Three people have died, and that is a great tragedy.  So is the car bomb in Iraq yesterday that led to five people dying.  What is the difference?  Here in the United States we like to assume that we are safe from random acts of violence.  We have learned the phrase "see something - say something", so we assume that bombs will not explode next to us.  If we have drills, caring staff, and locked doors at our children's schools, we assume that school violence won't happen there.  The reality is that our society can never be 100% safe, no matter how many laws or how many guns there are.  And the bombs in Boston (like the murders in Newtown) shatter the illusion of safety, and require us to face that fact. Something that people in Iraq, Libya, Israel, and countless other countries around the world accepted long ago.  Does that make our tragedy in Boston worse than one in Iraq?  No, but it explains why one dominates our consciousness.

When tragedy occurs, I cling to two things.  One is a concept my husband taught me from computer/ IT security.  No system is impermeable, unhackable, or safe for all eternity.  As soon as you might declare something safe, it issues a challenge to anyone who wants to prove you wrong.  However, you can put up enough protection to block random pings, frustrate amateur hackers by making them jump through hoops and run into dead ends, and alert you to real threats - and that's probably the best thing.  The same thing applies to safety in the real world. 

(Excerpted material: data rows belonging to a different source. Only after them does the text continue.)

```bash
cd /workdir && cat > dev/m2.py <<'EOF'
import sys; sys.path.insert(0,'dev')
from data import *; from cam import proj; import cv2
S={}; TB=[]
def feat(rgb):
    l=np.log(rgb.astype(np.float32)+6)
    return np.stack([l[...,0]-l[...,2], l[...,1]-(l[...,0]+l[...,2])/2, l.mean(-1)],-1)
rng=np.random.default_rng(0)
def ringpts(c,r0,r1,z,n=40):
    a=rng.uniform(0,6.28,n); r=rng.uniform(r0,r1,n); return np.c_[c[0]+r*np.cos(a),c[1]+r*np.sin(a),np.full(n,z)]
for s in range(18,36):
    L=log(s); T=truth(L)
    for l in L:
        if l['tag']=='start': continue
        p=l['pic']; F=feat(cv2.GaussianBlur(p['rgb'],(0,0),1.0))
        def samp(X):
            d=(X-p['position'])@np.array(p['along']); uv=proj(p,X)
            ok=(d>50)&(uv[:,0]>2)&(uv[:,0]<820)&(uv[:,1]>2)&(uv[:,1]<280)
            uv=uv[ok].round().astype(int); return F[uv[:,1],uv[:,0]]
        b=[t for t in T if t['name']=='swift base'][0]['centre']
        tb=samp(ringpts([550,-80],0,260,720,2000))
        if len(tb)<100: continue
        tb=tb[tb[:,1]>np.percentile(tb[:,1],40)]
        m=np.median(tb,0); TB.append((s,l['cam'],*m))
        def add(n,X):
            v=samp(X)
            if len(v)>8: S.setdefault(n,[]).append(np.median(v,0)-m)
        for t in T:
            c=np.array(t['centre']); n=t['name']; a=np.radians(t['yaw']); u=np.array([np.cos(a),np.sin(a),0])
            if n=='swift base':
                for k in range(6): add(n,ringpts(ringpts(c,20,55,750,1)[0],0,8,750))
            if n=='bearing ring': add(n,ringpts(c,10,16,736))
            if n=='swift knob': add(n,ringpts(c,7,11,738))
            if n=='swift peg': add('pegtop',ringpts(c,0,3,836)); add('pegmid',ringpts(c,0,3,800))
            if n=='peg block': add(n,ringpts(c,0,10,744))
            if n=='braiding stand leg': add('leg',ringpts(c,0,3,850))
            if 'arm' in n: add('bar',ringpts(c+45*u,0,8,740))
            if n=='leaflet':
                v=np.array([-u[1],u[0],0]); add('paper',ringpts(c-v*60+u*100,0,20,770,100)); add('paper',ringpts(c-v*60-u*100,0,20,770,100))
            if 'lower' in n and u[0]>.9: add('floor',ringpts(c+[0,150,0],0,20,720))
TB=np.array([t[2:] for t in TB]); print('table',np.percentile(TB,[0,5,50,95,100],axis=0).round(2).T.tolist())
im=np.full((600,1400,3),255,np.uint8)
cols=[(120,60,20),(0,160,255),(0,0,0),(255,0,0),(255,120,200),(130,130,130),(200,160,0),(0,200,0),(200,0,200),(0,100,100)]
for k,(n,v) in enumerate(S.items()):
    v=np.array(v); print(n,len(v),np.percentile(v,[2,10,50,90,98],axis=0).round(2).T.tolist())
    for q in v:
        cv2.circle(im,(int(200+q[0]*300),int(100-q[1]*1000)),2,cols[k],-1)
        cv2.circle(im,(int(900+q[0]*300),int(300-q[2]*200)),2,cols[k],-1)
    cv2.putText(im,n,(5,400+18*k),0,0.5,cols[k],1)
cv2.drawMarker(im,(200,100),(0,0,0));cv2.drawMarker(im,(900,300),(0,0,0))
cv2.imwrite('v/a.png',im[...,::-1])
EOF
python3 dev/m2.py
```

The other is my faith.  My faith in humanity and kindness.  That people are naturally caring, helpful and responsible.  That for every evil committed there are hundreds if not thousands of kindnesses.  My faith in God means that I accept that I can't understand a reason why a sweet eight year old boy died along with two other innocent women in Boston; to me it doesn't mean that God wanted them to die.  It means that humans are intelligent (and sometimes crazy) beings with free will, which can include the will to commit murder.  But my faith in a higher power leads me to believe that something good will come out of this tragedy, which I may never personally know.  Maybe someone who did survive that horror will contribute to discovering the cure for cancer, or someone who watched the coverage will be inspired and find a way to restart the middle east peace process, or maybe someone will remember Martin Richard when they're driving and keep a close eye out for the kid who darts into the street so they can stop in time.  To me the goodness of humanity and God work together, helping us become better.  Not always good enough, but better.